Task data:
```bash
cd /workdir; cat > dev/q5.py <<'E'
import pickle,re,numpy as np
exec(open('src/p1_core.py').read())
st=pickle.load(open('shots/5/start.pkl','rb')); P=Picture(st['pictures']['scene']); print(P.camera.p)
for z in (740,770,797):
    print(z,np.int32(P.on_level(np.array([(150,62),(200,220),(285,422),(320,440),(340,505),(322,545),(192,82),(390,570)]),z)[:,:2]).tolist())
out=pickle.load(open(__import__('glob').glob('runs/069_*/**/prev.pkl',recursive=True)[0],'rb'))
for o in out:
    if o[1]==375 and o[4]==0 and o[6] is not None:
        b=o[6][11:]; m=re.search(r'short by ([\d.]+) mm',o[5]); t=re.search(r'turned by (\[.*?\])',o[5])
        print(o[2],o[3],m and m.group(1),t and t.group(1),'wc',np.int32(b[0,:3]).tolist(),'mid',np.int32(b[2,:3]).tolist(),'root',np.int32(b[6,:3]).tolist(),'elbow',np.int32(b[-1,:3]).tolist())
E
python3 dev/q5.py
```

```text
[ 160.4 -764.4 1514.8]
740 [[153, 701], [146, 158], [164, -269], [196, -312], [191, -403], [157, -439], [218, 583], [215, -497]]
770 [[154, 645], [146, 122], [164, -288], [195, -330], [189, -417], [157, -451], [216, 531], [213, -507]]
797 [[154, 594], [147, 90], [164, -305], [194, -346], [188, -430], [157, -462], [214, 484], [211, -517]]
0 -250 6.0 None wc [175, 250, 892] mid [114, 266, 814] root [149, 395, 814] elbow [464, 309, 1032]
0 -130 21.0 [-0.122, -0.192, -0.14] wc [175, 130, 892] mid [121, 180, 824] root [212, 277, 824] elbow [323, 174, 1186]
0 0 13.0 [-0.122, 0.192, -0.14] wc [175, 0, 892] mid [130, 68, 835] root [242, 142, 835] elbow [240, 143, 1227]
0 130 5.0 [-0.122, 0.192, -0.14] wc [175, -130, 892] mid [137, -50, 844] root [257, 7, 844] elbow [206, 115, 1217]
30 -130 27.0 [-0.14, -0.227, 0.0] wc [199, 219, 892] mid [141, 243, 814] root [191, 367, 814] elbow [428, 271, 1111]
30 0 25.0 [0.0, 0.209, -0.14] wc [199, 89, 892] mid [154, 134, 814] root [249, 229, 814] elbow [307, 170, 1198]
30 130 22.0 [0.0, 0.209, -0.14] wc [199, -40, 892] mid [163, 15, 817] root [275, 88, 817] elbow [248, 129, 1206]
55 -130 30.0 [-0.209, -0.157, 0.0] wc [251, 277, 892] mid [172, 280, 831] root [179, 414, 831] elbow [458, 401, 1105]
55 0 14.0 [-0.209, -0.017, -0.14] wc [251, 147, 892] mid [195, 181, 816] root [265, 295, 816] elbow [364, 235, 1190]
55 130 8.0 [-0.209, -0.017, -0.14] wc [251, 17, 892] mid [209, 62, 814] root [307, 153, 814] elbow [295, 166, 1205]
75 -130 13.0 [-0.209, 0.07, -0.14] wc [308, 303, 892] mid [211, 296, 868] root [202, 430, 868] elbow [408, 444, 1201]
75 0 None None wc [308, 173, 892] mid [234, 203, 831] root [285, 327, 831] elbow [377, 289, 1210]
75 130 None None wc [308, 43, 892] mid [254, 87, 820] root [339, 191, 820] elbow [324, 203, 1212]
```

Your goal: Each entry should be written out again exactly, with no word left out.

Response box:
```bash
cd /workdir; cat > dev/q5.py <<'E'
import pickle,re,numpy as np
exec(open('src/p1_core.py').read())
st=pickle.load(open('shots/5/start.pkl','rb')); P=Picture(st['pictures']['scene']); print(P.camera.p)
for z in (740,770,797):
    print(z,np.int32(P.on_level(np.array([(150,62),(200,220),(285,422),(320,440),(340,505),(322,545),(192,82),(390,570)]),z)[:,:2]).tolist())
out=pickle.load(open(__import__('glob').glob('runs/069_*/**/prev.pkl',recursive=True)[0],'rb'))
for o in out:
    if o[1]==375 and o[4]==0 and o[6] is not None:
        b=o[6][11:]; m=re.search(r'short by ([\d.]+) mm',o[5]); t=re.search(r'turned by (\[.*?\])',o[5])
        print(o[2],o[3],m and m.group(1),t and t.group(1),'wc',np.int32(b[0,:3]).tolist(),'mid',np.int32(b[2,:3]).tolist(),'root',np.int32(b[6,:3]).tolist(),'elbow',np.int32(b[-1,:3]).tolist())
E
python3 dev/q5.py
```

```text
[ 160.4 -764.4 1514.8]
740 [[153, 701], [146, 158], [164, -269], [196, -312], [191, -403], [157, -439], [218, 583], [215, -497]]
770 [[154, 645], [146, 122], [164, -288], [195, -330], [189, -417], [157, -451], [216, 531], [213, -507]]
797 [[154, 594], [147, 90], [164, -305], [194, -346], [188, -430], [157, -462], [214, 484], [211, -517]]
0 -250 6.0 None wc [175, 250, 892] mid [114, 266, 814] root [149, 395, 814] elbow [464, 309, 1032]
0 -130 21.0 [-0.122, -0.192, -0.14] wc [175, 130, 892] mid [121, 180, 824] root [212, 277, 824] elbow [323, 174, 1186]
0 0 13.0 [-0.122, 0.192, -0.14] wc [175, 0, 892] mid [130, 68, 835] root [242, 142, 835] elbow [240, 143, 1227]
0 130 5.0 [-0.122, 0.192, -0.14] wc [175, -130, 892] mid [137, -50, 844] root [257, 7, 844] elbow [206, 115, 1217]
30 -130 27.0 [-0.14, -0.227, 0.0] wc [199, 219, 892] mid [141, 243, 814] root [191, 367, 814] elbow [428, 271, 1111]
30 0 25.0 [0.0, 0.209, -0.14] wc [199, 89, 892] mid [154, 134, 814] root [249, 229, 814] elbow [307, 170, 1198]
30 130 22.0 [0.0, 0.209, -0.14] wc [199, -40, 892] mid [163, 15, 817] root [275, 88, 817] elbow [248, 129, 1206]
55 -130 30.0 [-0.209, -0.157, 0.0] wc [251, 277, 892] mid [172, 280, 831] root [179, 414, 831] elbow [458, 401, 1105]
55 0 14.0 [-0.209, -0.017, -0.14] wc [251, 147, 892] mid [195, 181, 816] root [265, 295, 816] elbow [364, 235, 1190]
55 130 8.0 [-0.209, -0.017, -0.14] wc [251, 17, 892] mid [209, 62, 814] root [307, 153, 814] elbow [295, 166, 1205]
75 -130 13.0 [-0.209, 0.07, -0.14] wc [308, 303, 892] mid [211, 296, 868] root [202, 430, 868] elbow [408, 444, 1201]
75 0 None None wc [308, 173, 892] mid [234, 203, 831] root [285, 327, 831] elbow [377, 289, 1210]
75 130 None None wc [308, 43, 892] mid [254, 87, 820] root [339, 191, 820] elbow [324, 203, 1212]
```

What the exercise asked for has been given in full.